Presence is a unique horror movie, buzzing with nervous energy

You’ve never seen a horror movie quite like Presence, which reinvigorates familiar story elements through its strikingly different visual style, writes Luke Buckmaster.

Steven Soderbergh’s haunted house movie Presence does a great job answering questions nobody ever asked. Such as: what does a ghost do when it’s not haunting people? The answer—as we’re reminded throughout—is a lot of wandering around, drifting between rooms, looking for stimulus, perhaps nostalgic for the days when it whiled away the hours by watching YouTube. The film’s big conceptual twist is that it entirely unfolds from first-person perspective, the camera inhabiting the eyes or view of the apparition, allowing Soderbergh a way to zhush up moth-eaten tropes. If POV movies ever become a thing, Presence will likely be remembered as an intriguingly imperfect curio, fished from the shadows of the zeitgeist and turned over like a trinket in an antiques store.

Films that unfold mostly or entirely in first-person have been made before, though they’re few and far between. One is the 1947 noir Lady in the Lake, which is presented from the POV of a douchey PI who wades through a pot-boiling plotline involving crooked cops and scheming women. Monologuing actors stare into the camera, a technique that, in this context, doesn’t break the fourth wall but in fact pulls us tighter into the narrative world, embracing the idea of the frame as a behind-the-eyes projection or alternate consciousness. It’s a memorable film, but it’s also a bit of dog, with stale dialogue and strained performances.

By making the embodied camera—our new virtual selves—a ghost, Soderbergh removes the need for direct address and adds a voyeuristic element. The wandering poltergeist can see people but they of course cannot see it. As these things tend to go, however, the characters do become cognisant of its (title drop!) presence—particularly Chloe (Callina Liang), a teenager who has recently experienced two narratively significant events. One: the passing of a friend, who died from a drug overdose, and two: moving into a new house with her family. The ghost is there before they arrive: as the film opens, it/we observe a real estate agent (Julia Fox) rush into the house to welcome the family, who soon move in.

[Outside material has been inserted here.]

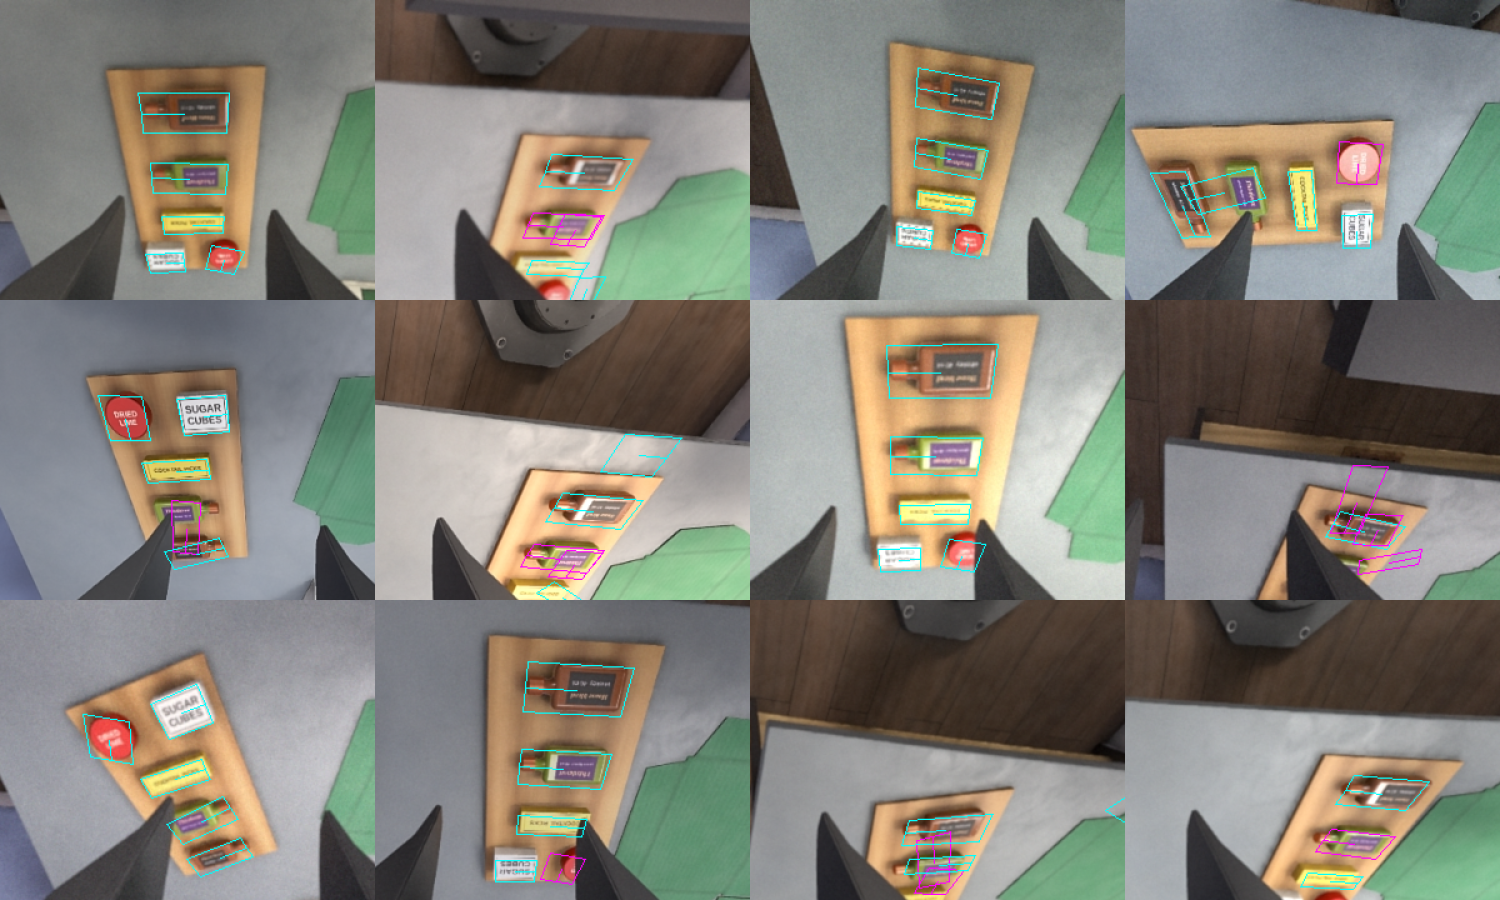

The film’s strikingly different visuality takes some getting used to. The ghost drifts around, sidling up to characters not unlike the way audiences approach actors in immersive theatre experiences, which, like this film, heavily emphasize the space in which the drama takes place. We come to know the people inhabiting it, who are sharply defined, as much by contrast as individual strokes. Rebecca (Lucy Liu) is Chloe’s stern, hard-shelled mother; Chris (Chris Sullivan) her more ponderous father, open to ideas around the supernatural; and Tyler (Eddy Maday) is her intemperate older brother, fundamentally decent perhaps but blown around by the choppy winds of adolescence.

Then there’s the ghost itself. What kind of spirit is it, you can’t help but wonder. Vengeful? Kind? Bored and restless, like Casey Affleck in David Lowery’s great film A Ghost Story, who, come to think of it, might be a few blocks down, hanging out in his pad, taking a breather from all that celestial wandering, not realising a potential chum is just up the road? When Chloe and a romantic interest, Ryan (West Mulholland), fool around in her bedroom, the ghost makes itself known, rattling things and collapsing a shelf in her wardrobe, killing the mood. What’s its agenda? What does it want?

The questions tossed around by veteran screenwriter David Koepp are oldies but goodies. He and Soderbergh roll out a carpet of genre tropes, from things that (sometimes literally) go bump—moving objects, flickering lights etcetera—to a visit from a troubled clairvoyant, given yet another reason to regret their choice of profession. The POV change freshens things up, though it can’t hide the narrative cobwebs and elements of the experience still feel a bit stale. The film’s scariest elements are genuinely chilling, however, in fact quite terribly so, for spoiler-related reasons we don’t need to get into here.

Presence is wholly devoted to its first-person premise, but for a proper impression of the power of this format, one still needs to jump mediums and cross over into video games, where it’s deployed with electric immersiveness; where it feels right. Nevertheless, Soderbergh has made a genuinely different kind of horror movie that trembles with nervous energy, alive to new storytelling possibilities.